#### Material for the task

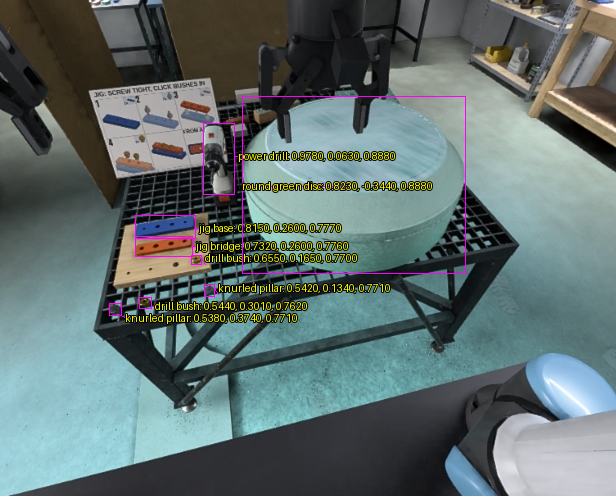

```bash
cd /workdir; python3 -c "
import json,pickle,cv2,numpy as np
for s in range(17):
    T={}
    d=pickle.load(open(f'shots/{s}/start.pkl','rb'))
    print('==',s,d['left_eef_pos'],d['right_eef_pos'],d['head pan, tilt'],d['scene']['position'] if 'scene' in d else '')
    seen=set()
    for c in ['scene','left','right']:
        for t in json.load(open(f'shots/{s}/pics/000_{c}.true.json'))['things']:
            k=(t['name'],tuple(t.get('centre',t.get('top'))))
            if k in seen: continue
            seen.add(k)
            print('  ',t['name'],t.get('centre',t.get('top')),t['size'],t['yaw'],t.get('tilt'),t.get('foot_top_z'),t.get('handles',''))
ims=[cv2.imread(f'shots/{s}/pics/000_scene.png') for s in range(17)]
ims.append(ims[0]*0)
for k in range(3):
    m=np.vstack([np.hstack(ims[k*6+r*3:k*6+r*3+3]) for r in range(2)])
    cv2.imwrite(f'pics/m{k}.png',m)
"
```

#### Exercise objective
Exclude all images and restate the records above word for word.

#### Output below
```bash
cd /workdir; python3 -c "
import json,pickle,cv2,numpy as np
for s in range(17):
    T={}
    d=pickle.load(open(f'shots/{s}/start.pkl','rb'))
    print('==',s,d['left_eef_pos'],d['right_eef_pos'],d['head pan, tilt'],d['scene']['position'] if 'scene' in d else '')
    seen=set()
    for c in ['scene','left','right']:
        for t in json.load(open(f'shots/{s}/pics/000_{c}.true.json'))['things']:
            k=(t['name'],tuple(t.get('centre',t.get('top'))))
            if k in seen: continue
            seen.add(k)
            print('  ',t['name'],t.get('centre',t.get('top')),t['size'],t['yaw'],t.get('tilt'),t.get('foot_top_z'),t.get('handles',''))
ims=[cv2.imread(f'shots/{s}/pics/000_scene.png') for s in range(17)]
ims.append(ims[0]*0)
for k in range(3):
    m=np.vstack([np.hstack(ims[k*6+r*3:k*6+r*3+3]) for r in range(2)])
    cv2.imwrite(f'pics/m{k}.png',m)
"
```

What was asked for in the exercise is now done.